Rather than creating independent and accountable institutional structures to investigate maladministration, politicians now call upon consultants, the new high priests. A large chunk of the £2.8bn public sector contracts go to accountancy firms and they are not in the habit of blaming themselves or their paymasters for failures.
The outcome of Kieran Poynter's (chairman of accountancy firm PricewaterhouseCoopers (PwC)) investigation into the saga of the data disks lost by Her Majesty's Revenue and Customs (HMRC), is eagerly awaited. Big accountancy firms second staff to most major government departments and have an "inside" track on public policymaking. At £540 an hour (pdf, see p Ev22), the modern high-priests don't come cheap. The relationship between the state and big accountancy firms is too close and has a nasty smell to it. The firms prop up confidence in companies with soothing audit reports. During the years of the Conservative administration, they became key players in the ideological project of privatisations. They collected huge fees from the privatisation of railways, buses, steel, gas, electricity, water, telecommunications and everything else. Most of the privatised companies were grossly undervalued and facilitated a huge transfer of wealth from the taxpayer to private owners. These class warriors were also the architects of the private finance initiative (PFI (pdf)) that guaranteed huge profits to companies and themselves and kept the loans off the government's books. The firms became central to government policies and acquired friends in high places.

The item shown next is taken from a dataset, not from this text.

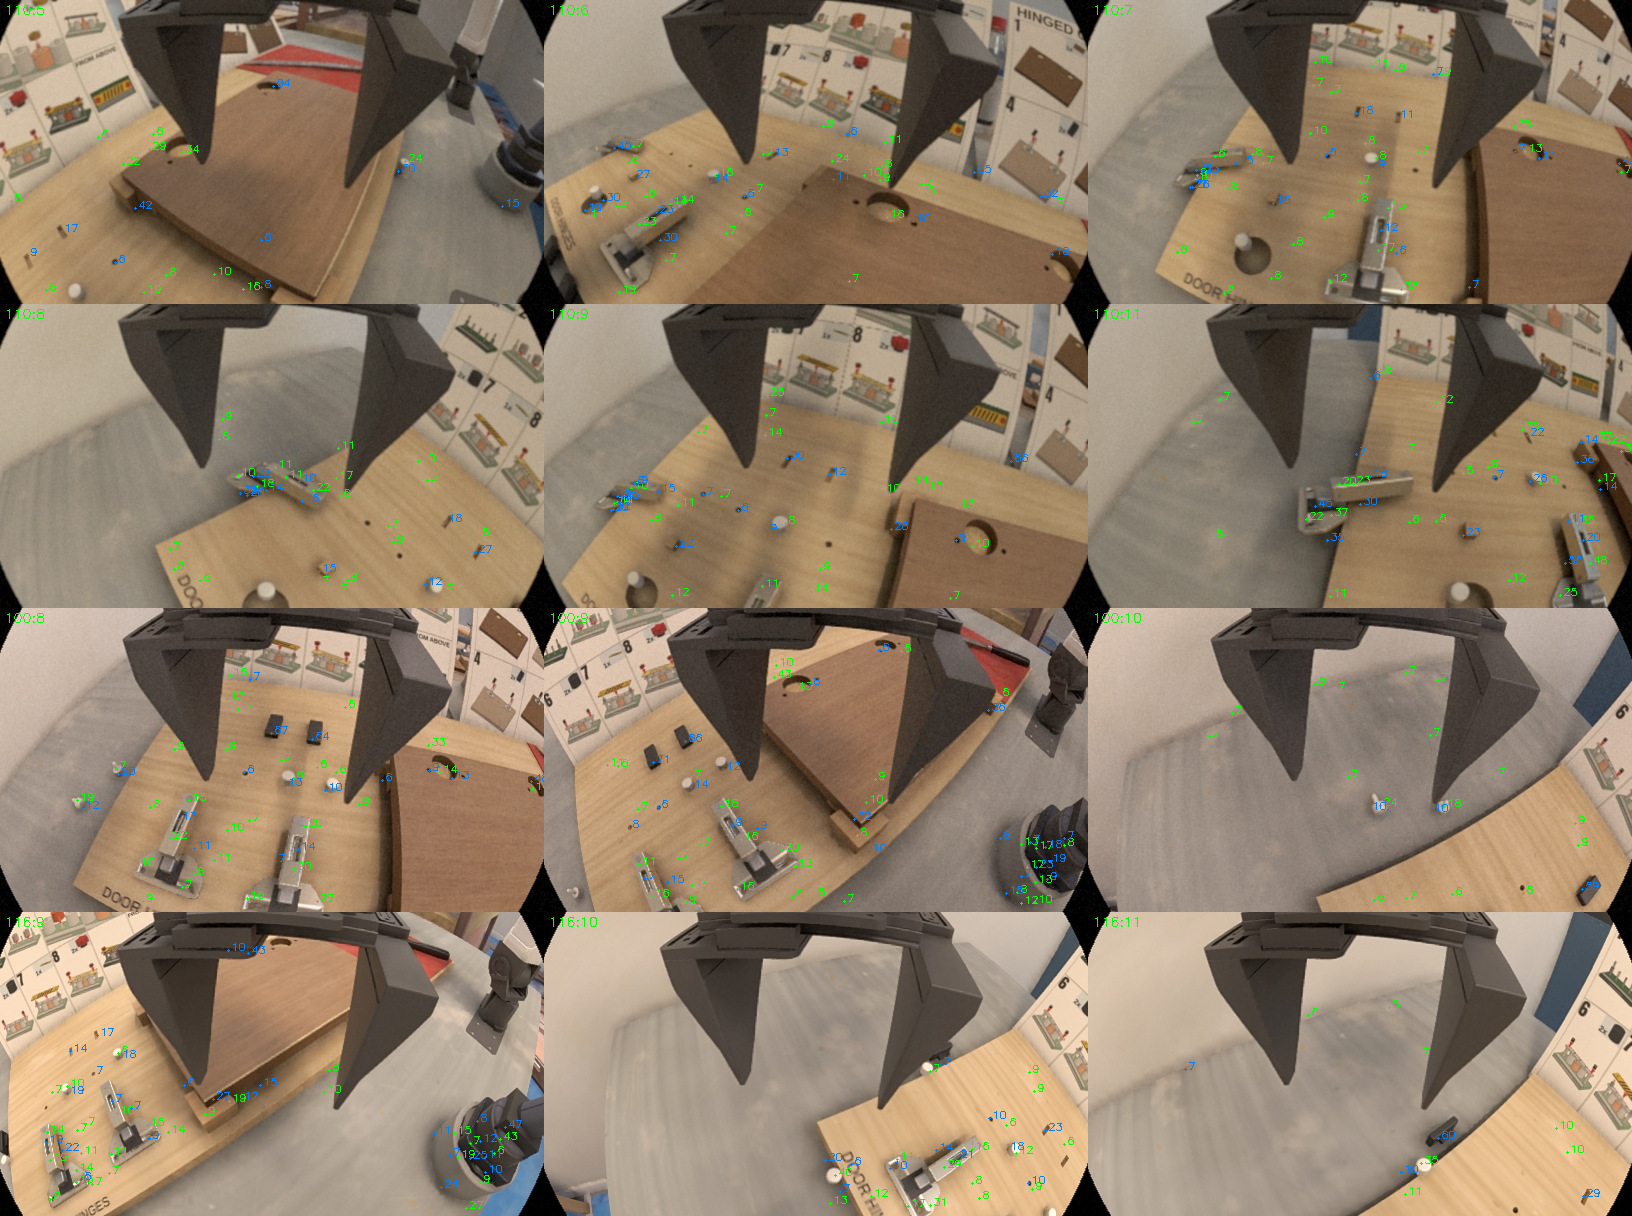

The revolving doors between accounting firms, politicians and senior civil servants cement the close relationship. The informed wisdom in business circles is that former ministers provide that extra degree of understanding when dealing with government departments. Before his resignation from the post of the Secretary of State for Trade and Industry, Peter Mandelson granted liability (pdf) to accounting firms. Then within days of his resignation he became an adviser to Ernst & Young. Sir Malcolm Rifkind, a former Conservative minister, is considered to be a pioneer of PFI schemes. In 2003, he became an adviser to PwC. A former head of the Inland Revenue (now HMRC) heads a PwC advisory unit and a former PwC partner is head of the tax anti-avoidance at HMRC. The former head of the UK Treasury's transport team is now KMPG's director of corporate finance. No doubt everything is above board and in accordance with the terms of liberal politics, but a public scrutiny of the power, influence and money flowing through these revolving doors is long overdue.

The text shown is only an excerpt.